Providing care at a mainland hospital which is better equipped to deal with complex cases is certainly a good thing and may save lives. As island residents we all depend on such care arrangements. But withholding important information – by default – from the Orkney population and thereby contributing to a perception which fuels complacency based on seemingly low numbers of hospital care needing patients, raises serious questions about the management of this (and any future) pandemic.
It is absolute nonsense that patient confidentiality would be at risk if – out of a population of over 22,000 people(!) – any local hospitalisation numbers were published correctly; and it would be irrelevant whether the number was 1 or 3 or 5 or 20…
And perhaps now is even more important than ever to publish all data timely and in a transparent manner. Restrictions have eased and will ease even further in the near future, access to testing will reduce and so forth. The public has a right to see for themselves when/if hospitalisations pick up which could be an indicator of severe variants, waning immunity etc.
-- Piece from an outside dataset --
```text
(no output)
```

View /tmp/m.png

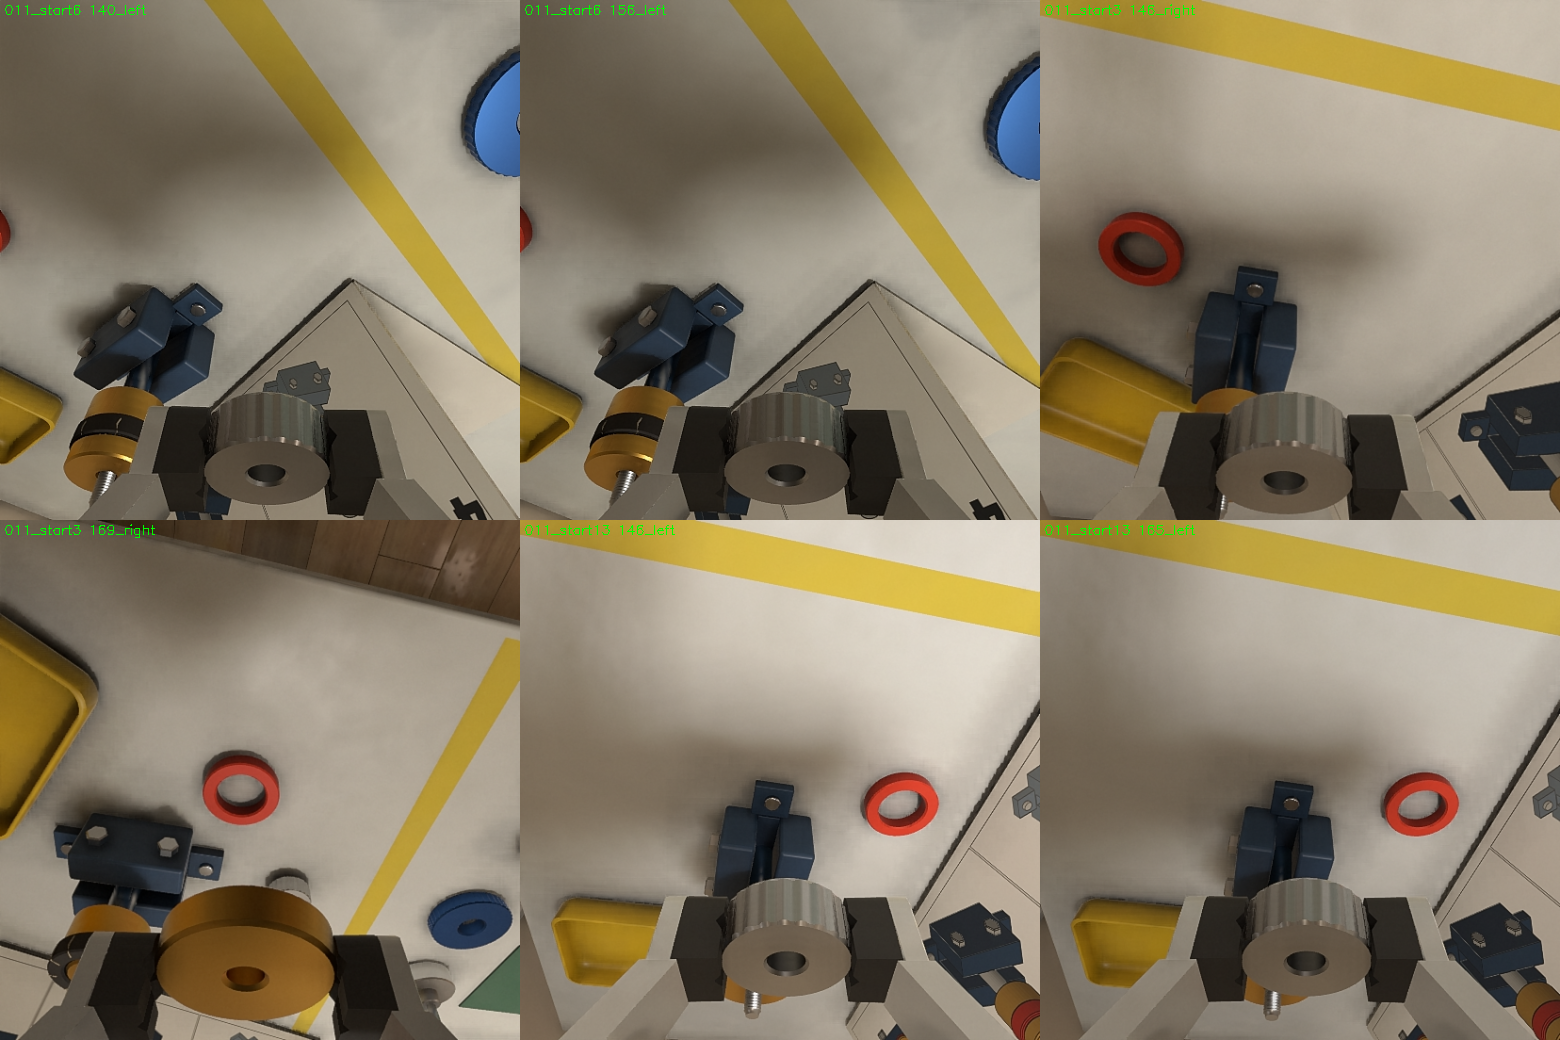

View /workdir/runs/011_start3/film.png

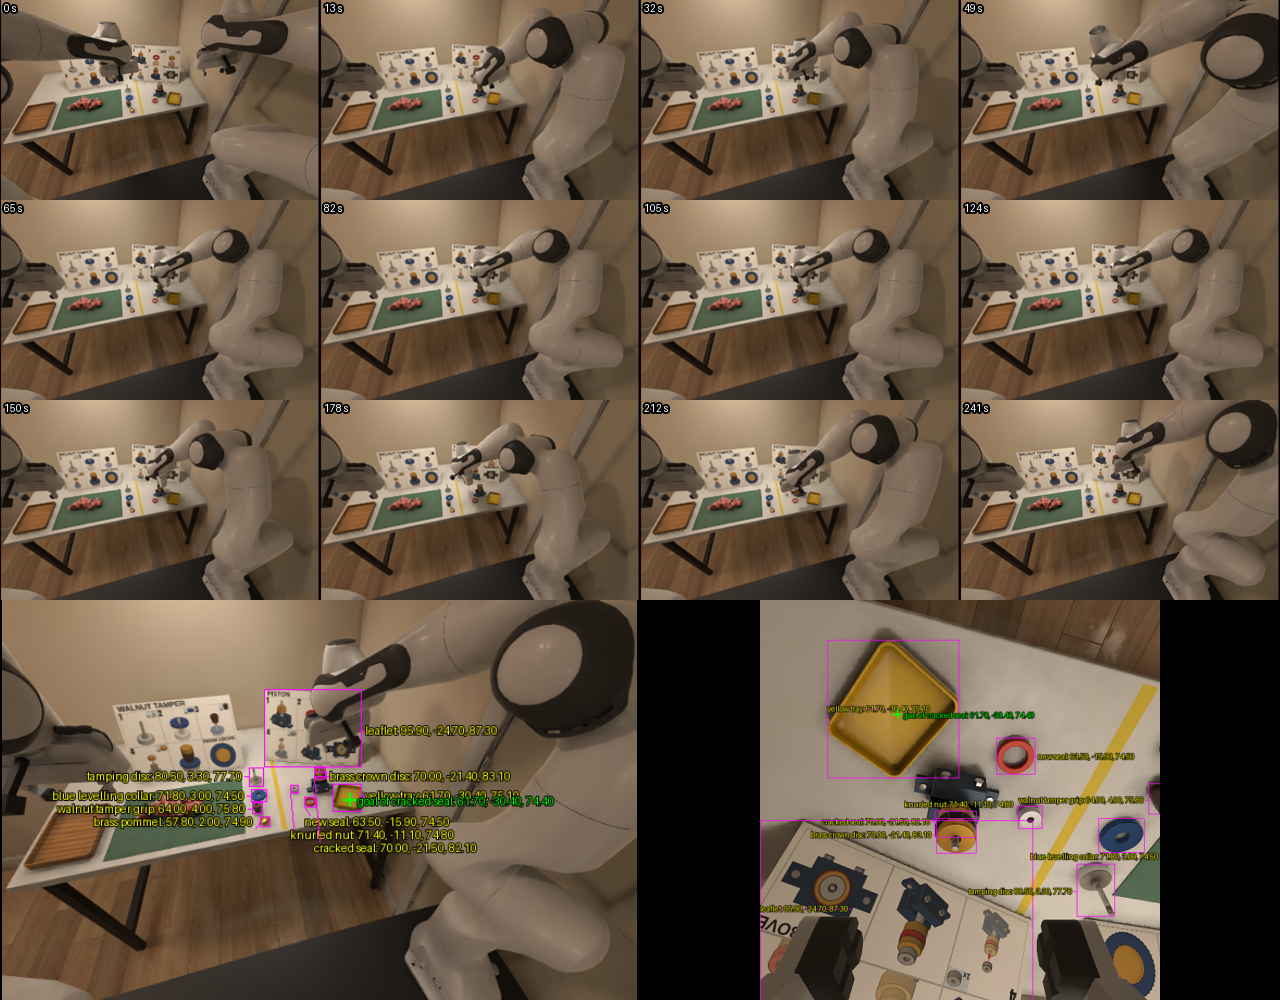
After the experiences of the last two years, people may not wish to become sentinel animals who wait until the government may – or may not – inform them about what is happening if it is already in full swing.
In times of a pandemic, people must be able to conduct their own personal risk assessments. They have not outsorced this responsibility to the local authorities or the NHS Orkney.